定年退職から3年目、銀座の灯が恋しくなった。独身寮の管理人、図書館通いも悪くはないが、いかんせん地元ばかりでは飽きがくる。通勤電車が懐かしい。
もはや銀座を飲み歩く身分では、もちろんない。かつての遊び場を横目に、とあるマンションの一室に通う。NPOの、子供たちと大自然を結びつけ活動する法人でのボランティア、その事務局で雑用をこなしている。

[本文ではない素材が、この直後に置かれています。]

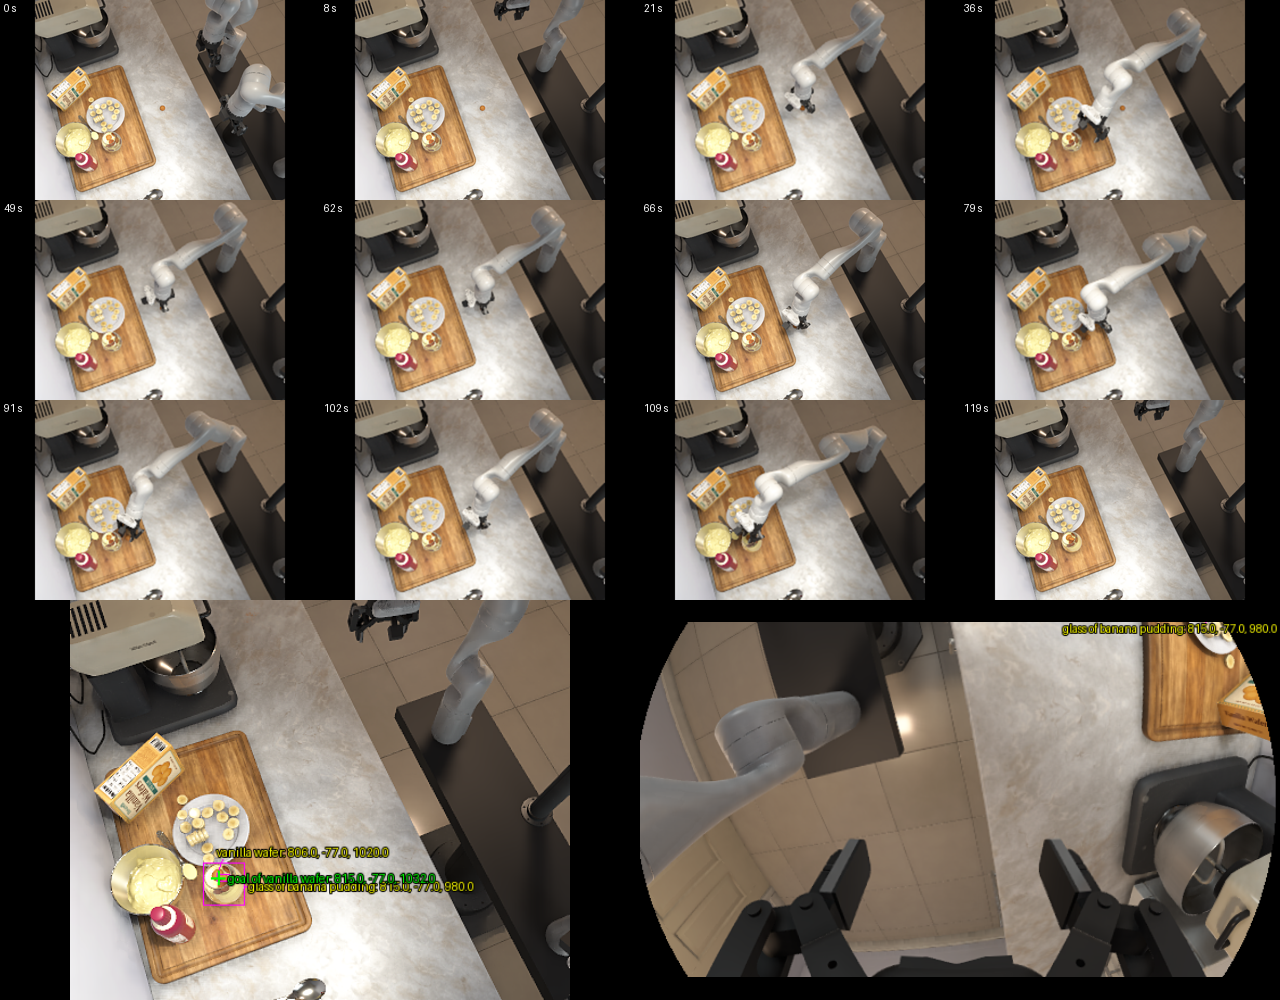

午前10時すぎ。久しぶりに駅舎に立つと電光掲示板が一新され、ホームドアが出現した。“通勤電車”はマスク一色、乗客がうつむき加減でひたすら沈黙を守るシーンは、以前には見られなかった風景だが、一方車内広告が減ったのはコロナ禍ゆえであろうか。
揺られながら、ふとこんな文章を思いだした。小説家、劇作家、放送作家として活躍した井上ひさしさんにまつわる記述である。三女の井上麻矢さんが書いている。引用する。
私は父の原稿の合間にキャッチボールをするために、野球少女になった。父に教わって、スコアブックを付けて、小学校の時は野球一色の女の子だったので、幼い頃は甲子園や後楽園へ朝から父と出かけた。
父と電車に乗って出かけた時のことを昨日のことのように私は覚えている。
市川から後楽園までは総武線で一本。父は女の人のように足を揃えて座っていた。「どうしてパパはそんなに小さくなって電車に乗るの?」と質問すると、人の迷惑にならないようにするためだと答えた。自分が出来ることは何かを考える。それが社会性だと教えられた。
電車の中で長い傘を横に持ち、出入り口に突っ立ったままでいる人を見ると、社会性がないと思ってしまう。
トイレから出る時も、外に人がいないか注意してドアを開ける。こういう細かな積み重ねが、社会では大切だ。玄関の靴は揃えて脱ぎなさい。次に玄関から入ってきた人が靴をきちんと脱げるように、一事が万事、次の人のことを考えて行動しなさい。次の人がやって来た時にその人が嫌な思いをしないかと考えることが社会性なのだからと。
「夜中の電話 父・井上ひさし 最期の言葉」(井上麻矢著=集英社インターナショナル発行)
私の、かつての通勤電車はその日の、仕事の段取りに頭を巡らす時間帯であった。肩をいからせ、足を踏みつけられれば血走った目で相手を睨みつけた。人の背中を押しのけてホームへ飛び降りた。「次の人」はいたはずだが、見えないふりをしたのだろう、多分。
ラッシュアワー明けのドロンとした車内。新型コロナの渦中で「社会性」を問うてみる。